トランプ元大統領は文鮮明氏に「感謝している」

実はこの2回のイベントには、他にも世界的なリーダーが出演していた。ドナルド・トランプ前大統領だ。

トランプ氏はいずれも基調講演者として出演し「UPF、特に韓鶴子総裁が、世界平和に果たしてきた功績に感謝したい」などと述べている。

これを報じたビジネスインサイダーは、トランプ大統領が1991年、フロリダの別荘「マールアラーゴ」を文鮮明(統一教会創始者)に売却することを考えていたとし、関係が長いことを伝えている。

さらに、この催しにアメリカから参加していた政治家は、トランプ氏だけではなかった。ペンス元副大統領、チェイニー元副大統領の姿も見えた。共和党の新旧重鎮が登場したことで、統一教会と共和党、とりわけタカ派との深い関係が憶測される。

その食い込み方は、トランプ氏のスピーチからも分かる。

「文鮮明がワシントン・タイムズを設立してくれたことにも感謝している」

ワシントン・タイムズは、フォックス・ニュースなどと並ぶアメリカの保守メディアで、トランプ氏の大統領当選にも貢献した。アメリカではカルト宗教と呼ばれることも多い団体が、このようなメディアを押さえているという事実は、アメリカ国民にはあまり知られていない。

「反共主義」を掲げ、冷戦時代に政界に接近

統一教会とアメリカ保守政治との関係は冷戦時代にさかのぼる。

1950年代からアメリカで布教活動を始めた文鮮明は、1970年代にアメリカに移住、その影響力を政治の分野でも強めていく。
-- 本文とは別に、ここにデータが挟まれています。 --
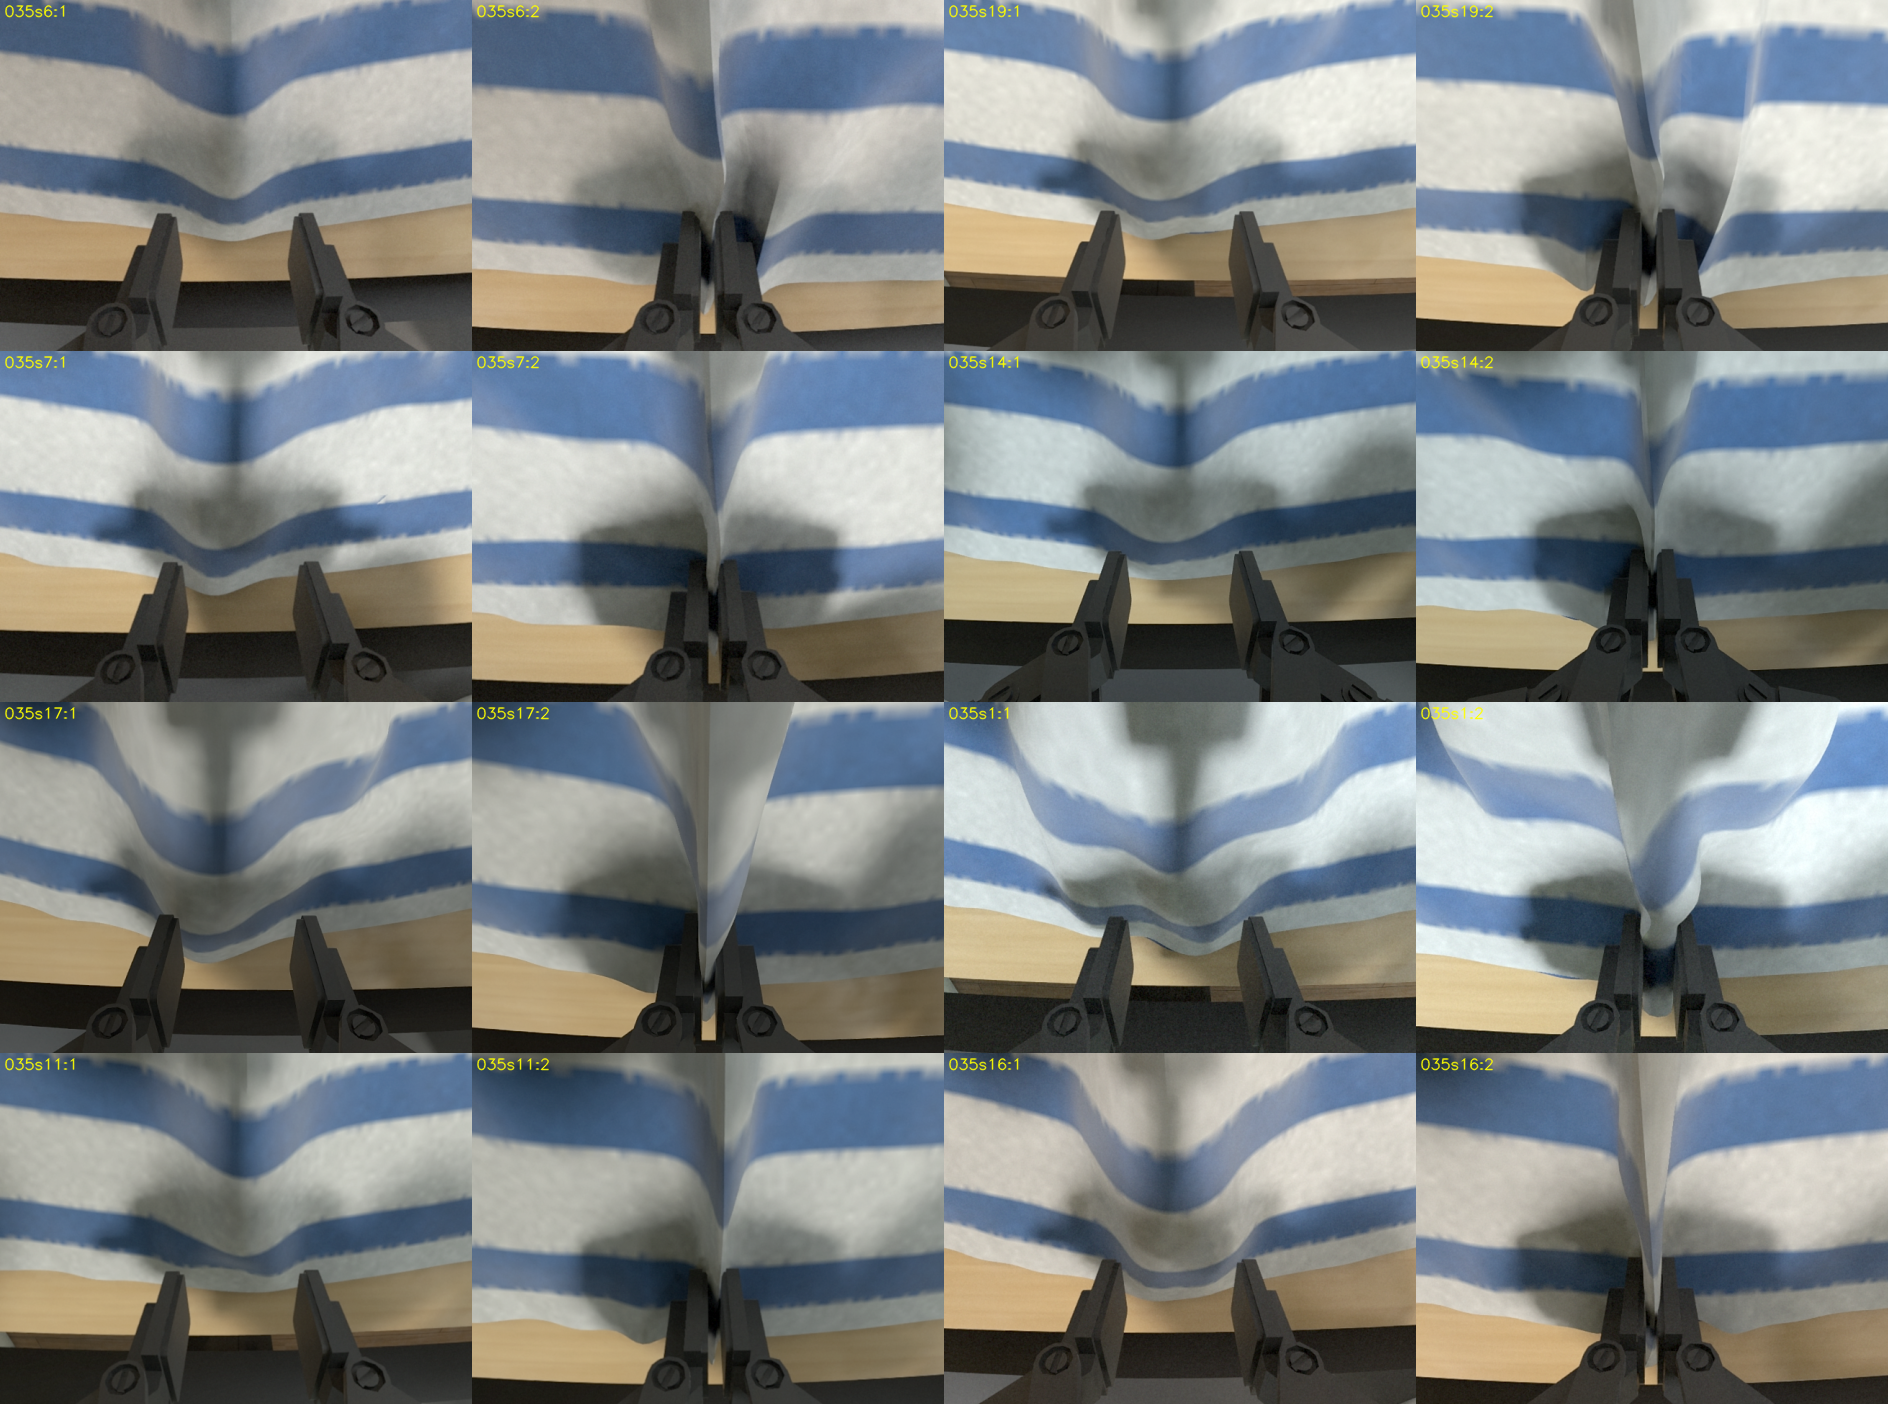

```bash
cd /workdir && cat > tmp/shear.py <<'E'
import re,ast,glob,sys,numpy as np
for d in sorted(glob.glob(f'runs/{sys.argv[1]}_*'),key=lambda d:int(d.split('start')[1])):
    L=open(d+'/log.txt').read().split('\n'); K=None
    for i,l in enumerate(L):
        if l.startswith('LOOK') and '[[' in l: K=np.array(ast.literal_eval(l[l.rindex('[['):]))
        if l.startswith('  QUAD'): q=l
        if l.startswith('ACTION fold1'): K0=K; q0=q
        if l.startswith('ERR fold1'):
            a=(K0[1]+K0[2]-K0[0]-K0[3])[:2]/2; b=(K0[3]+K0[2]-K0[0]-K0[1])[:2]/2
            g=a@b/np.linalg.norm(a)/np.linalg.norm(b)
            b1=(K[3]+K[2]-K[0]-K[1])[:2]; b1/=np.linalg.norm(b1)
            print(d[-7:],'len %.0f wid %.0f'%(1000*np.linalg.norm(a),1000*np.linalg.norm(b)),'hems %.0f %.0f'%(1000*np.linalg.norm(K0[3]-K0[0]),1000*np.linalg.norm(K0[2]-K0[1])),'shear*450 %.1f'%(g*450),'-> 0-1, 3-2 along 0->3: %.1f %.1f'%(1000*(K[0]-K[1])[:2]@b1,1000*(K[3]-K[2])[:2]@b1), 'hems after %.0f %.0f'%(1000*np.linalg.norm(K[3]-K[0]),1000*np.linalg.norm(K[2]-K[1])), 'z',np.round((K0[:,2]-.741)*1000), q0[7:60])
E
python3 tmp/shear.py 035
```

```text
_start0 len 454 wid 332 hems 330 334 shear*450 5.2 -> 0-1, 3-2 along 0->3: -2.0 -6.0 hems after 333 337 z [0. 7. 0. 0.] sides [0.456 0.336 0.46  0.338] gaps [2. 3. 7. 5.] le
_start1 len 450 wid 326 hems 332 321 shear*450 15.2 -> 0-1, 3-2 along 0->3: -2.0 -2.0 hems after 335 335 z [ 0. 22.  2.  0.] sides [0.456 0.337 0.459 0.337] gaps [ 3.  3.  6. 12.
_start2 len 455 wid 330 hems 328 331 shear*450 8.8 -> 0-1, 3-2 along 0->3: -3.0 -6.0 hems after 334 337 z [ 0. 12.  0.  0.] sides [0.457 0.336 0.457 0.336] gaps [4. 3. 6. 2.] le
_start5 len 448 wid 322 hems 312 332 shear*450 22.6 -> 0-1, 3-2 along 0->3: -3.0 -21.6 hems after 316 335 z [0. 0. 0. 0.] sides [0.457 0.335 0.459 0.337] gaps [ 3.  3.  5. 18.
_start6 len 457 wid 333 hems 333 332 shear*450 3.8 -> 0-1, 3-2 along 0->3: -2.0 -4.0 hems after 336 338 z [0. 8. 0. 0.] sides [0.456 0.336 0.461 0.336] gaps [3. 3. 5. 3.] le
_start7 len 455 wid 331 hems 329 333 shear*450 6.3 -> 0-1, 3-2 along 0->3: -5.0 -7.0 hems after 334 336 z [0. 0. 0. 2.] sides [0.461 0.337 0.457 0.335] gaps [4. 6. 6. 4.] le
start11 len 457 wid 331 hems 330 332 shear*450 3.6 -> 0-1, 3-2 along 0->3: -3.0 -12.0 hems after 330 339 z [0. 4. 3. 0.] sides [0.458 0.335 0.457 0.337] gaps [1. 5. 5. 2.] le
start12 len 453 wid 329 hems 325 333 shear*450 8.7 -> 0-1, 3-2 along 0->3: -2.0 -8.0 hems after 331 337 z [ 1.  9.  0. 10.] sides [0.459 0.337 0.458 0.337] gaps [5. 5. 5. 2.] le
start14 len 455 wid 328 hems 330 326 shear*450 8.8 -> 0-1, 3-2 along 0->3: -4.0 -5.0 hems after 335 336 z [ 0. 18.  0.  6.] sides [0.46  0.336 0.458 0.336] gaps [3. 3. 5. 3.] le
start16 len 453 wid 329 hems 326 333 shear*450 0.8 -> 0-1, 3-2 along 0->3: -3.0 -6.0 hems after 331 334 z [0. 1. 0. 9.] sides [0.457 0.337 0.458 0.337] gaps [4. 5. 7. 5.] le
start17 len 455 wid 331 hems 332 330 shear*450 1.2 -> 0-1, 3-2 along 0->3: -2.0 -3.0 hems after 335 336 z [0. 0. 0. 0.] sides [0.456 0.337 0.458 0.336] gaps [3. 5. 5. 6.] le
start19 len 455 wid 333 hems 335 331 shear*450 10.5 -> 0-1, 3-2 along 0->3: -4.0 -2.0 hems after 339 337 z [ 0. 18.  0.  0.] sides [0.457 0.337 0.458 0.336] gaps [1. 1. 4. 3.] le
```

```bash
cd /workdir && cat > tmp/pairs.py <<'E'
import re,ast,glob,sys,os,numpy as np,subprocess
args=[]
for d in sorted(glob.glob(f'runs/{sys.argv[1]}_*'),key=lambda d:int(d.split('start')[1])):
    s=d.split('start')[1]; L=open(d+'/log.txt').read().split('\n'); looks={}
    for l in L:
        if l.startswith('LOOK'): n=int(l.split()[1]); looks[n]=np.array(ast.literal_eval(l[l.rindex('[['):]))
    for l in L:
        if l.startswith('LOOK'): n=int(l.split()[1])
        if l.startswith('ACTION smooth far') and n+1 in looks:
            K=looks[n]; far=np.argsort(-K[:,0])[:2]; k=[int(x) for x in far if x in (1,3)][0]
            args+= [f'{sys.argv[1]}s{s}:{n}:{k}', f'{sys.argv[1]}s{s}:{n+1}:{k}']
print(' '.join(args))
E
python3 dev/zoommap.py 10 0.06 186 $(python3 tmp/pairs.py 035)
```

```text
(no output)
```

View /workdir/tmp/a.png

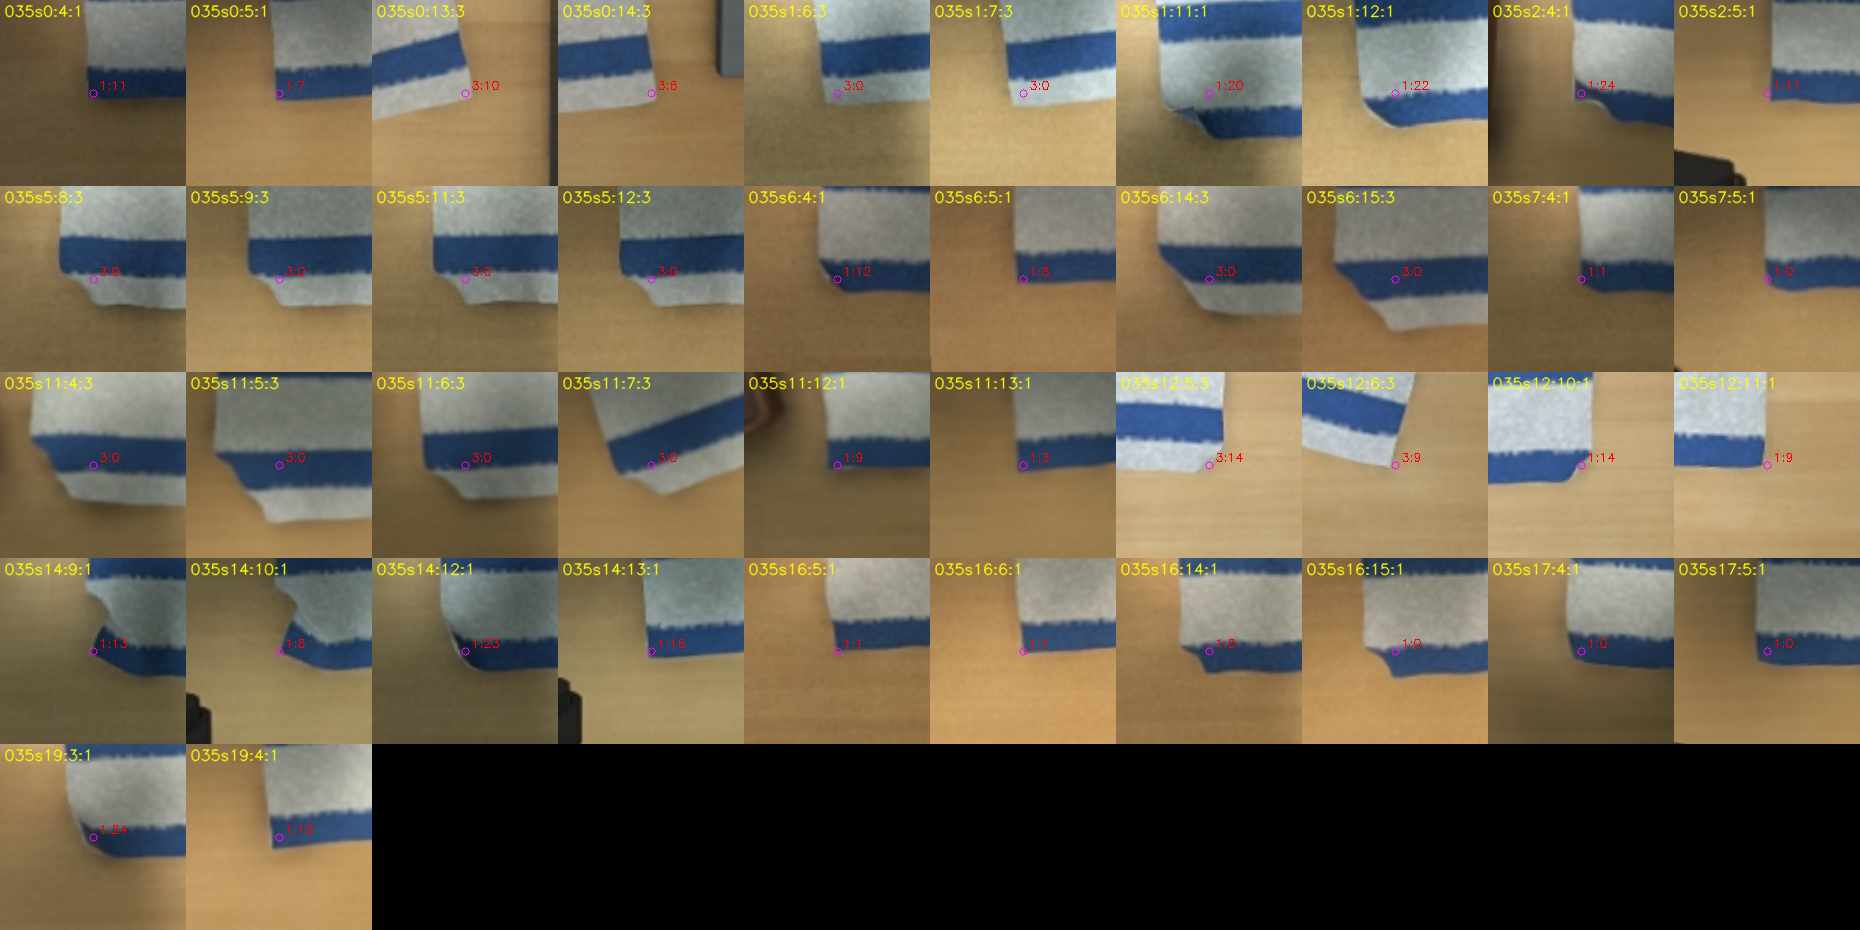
1974年、ウォーターゲート事件で大統領弾劾の危機にあったニクソン元大統領を擁護するために、統一教会は信者に呼びかけ議会前で3日間のストライキを行った。その後ニクソン氏は文鮮明氏に対し公式に感謝の言葉を送っている。この事実が主要メディアで報道され、統一教会の存在はアメリカ国内で一気に知られることとなった。

1982年文鮮明は、アメリカの首都に新聞ワシントン・タイムズを設立。共産主義と戦う保守メディアとして、レーガン、H.W.ブッシュの2人の共和党元大統領から、強い支持を受けた。冷戦時代の脅威だった共産主義との戦いという旗の下に、アメリカの政治や文化にも入り込んでいった様子がよく分かる。

1977年、米下院の委員会は、韓国中央情報部(KCIA、当時)が教会のボランティアを利用して、米国政治に影響を及ぼそうとしていたと報告。90年代になると、1995年H.W.ブッシュ元大統領とバーバラ夫人が、東京ドームで行われた韓鶴子氏主催のWomen's Federation for World Peace(世界平和女性連合)集会に参加している。当時その様子を伝えたニューヨーク・タイムズは、この時を「訪日の最大の驚き」と表現している。